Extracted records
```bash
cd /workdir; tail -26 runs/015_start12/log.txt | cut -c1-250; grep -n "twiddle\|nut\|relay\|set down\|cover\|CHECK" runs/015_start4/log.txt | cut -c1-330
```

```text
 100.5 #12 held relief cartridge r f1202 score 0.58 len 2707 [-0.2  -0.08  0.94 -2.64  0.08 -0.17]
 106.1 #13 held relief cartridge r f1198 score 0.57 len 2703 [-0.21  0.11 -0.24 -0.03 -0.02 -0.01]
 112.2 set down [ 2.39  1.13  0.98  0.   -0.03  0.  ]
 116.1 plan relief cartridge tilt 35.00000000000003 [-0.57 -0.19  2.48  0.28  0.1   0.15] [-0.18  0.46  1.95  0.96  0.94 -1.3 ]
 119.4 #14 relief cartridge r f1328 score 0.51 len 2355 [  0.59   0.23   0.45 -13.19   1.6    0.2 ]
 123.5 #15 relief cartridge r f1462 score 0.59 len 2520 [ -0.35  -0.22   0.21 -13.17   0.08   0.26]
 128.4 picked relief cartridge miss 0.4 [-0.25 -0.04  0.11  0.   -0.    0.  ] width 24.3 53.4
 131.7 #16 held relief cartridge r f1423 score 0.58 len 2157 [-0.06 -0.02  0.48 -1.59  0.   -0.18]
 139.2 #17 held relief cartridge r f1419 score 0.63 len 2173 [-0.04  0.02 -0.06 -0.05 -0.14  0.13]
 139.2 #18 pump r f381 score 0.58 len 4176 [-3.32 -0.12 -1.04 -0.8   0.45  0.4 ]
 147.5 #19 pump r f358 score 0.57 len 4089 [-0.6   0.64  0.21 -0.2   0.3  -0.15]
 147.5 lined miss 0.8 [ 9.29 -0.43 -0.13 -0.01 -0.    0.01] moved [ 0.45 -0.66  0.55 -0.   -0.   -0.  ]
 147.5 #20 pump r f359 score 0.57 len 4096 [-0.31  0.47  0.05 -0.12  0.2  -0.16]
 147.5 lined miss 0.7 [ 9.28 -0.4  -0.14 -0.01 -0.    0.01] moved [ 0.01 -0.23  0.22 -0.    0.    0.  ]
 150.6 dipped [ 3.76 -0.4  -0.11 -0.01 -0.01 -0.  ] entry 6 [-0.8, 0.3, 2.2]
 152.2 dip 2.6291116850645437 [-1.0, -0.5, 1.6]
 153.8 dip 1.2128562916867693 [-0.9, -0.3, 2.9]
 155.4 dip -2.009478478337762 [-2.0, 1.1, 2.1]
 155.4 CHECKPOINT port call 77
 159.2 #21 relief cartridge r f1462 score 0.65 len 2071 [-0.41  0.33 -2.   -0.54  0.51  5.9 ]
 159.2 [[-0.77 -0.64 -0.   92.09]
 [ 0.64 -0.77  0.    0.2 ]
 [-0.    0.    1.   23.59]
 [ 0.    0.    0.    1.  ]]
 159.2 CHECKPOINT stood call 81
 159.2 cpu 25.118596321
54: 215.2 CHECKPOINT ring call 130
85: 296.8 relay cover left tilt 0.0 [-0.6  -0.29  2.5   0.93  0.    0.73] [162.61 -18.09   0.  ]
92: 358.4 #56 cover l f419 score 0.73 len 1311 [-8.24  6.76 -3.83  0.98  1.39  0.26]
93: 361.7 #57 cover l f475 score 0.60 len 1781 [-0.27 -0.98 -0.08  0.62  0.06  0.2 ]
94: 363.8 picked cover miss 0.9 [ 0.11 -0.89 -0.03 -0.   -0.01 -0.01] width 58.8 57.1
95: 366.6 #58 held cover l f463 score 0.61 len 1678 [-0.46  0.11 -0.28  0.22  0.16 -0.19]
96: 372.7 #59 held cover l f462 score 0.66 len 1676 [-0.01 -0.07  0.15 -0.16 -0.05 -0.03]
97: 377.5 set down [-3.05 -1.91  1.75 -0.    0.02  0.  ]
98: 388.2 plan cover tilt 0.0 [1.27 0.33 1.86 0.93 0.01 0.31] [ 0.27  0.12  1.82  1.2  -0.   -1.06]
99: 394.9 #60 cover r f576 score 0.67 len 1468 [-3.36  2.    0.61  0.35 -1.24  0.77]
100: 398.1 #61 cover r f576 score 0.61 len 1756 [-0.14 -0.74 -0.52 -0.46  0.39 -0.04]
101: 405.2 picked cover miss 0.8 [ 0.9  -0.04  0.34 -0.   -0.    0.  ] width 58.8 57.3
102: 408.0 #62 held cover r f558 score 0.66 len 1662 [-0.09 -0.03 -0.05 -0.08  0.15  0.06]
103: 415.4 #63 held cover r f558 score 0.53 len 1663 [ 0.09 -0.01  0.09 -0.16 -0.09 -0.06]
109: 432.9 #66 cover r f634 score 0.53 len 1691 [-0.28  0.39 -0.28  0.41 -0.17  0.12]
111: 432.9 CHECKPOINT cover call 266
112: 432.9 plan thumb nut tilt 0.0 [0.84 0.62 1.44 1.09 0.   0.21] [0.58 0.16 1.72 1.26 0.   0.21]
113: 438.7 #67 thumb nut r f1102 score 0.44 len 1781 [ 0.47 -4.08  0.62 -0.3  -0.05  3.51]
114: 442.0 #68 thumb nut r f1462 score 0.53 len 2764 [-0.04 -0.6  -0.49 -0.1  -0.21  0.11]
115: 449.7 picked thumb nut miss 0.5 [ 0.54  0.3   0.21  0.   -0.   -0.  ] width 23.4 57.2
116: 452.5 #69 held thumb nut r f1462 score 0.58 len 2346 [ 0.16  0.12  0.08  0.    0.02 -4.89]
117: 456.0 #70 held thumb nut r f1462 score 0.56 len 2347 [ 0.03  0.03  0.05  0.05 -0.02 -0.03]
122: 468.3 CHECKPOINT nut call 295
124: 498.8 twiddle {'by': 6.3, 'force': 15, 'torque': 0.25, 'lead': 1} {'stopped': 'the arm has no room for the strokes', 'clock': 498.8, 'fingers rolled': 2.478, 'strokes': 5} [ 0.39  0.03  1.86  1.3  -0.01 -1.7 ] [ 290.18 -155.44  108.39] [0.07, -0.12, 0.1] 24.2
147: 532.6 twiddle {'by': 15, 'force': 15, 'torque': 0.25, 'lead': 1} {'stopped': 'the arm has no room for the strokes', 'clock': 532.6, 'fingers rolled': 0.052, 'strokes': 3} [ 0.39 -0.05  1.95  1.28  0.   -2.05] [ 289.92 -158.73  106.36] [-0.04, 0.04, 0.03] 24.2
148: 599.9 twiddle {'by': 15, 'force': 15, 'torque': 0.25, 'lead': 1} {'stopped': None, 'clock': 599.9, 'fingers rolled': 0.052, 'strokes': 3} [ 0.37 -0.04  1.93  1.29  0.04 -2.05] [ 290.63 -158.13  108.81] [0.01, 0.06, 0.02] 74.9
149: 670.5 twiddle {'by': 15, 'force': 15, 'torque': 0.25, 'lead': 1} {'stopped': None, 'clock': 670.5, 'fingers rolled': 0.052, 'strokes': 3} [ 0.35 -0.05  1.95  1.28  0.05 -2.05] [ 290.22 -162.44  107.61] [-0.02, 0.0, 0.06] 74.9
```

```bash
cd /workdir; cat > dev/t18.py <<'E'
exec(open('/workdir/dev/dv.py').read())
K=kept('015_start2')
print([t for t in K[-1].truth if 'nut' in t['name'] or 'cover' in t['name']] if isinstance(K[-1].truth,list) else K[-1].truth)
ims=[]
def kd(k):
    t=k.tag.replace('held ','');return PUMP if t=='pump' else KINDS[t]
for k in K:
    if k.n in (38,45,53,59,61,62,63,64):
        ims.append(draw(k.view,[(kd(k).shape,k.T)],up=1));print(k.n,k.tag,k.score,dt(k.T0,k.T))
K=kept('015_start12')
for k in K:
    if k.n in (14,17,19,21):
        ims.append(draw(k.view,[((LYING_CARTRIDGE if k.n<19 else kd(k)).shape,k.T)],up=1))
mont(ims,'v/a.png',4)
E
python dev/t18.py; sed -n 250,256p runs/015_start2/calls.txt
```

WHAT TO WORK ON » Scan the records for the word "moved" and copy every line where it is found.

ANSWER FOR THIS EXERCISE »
 147.5 lined miss 0.8 [ 9.29 -0.43 -0.13 -0.01 -0.    0.01] moved [ 0.45 -0.66  0.55 -0.   -0.   -0.  ]
 147.5 lined miss 0.7 [ 9.28 -0.4  -0.14 -0.01 -0.    0.01] moved [ 0.01 -0.23  0.22 -0.    0.    0.  ]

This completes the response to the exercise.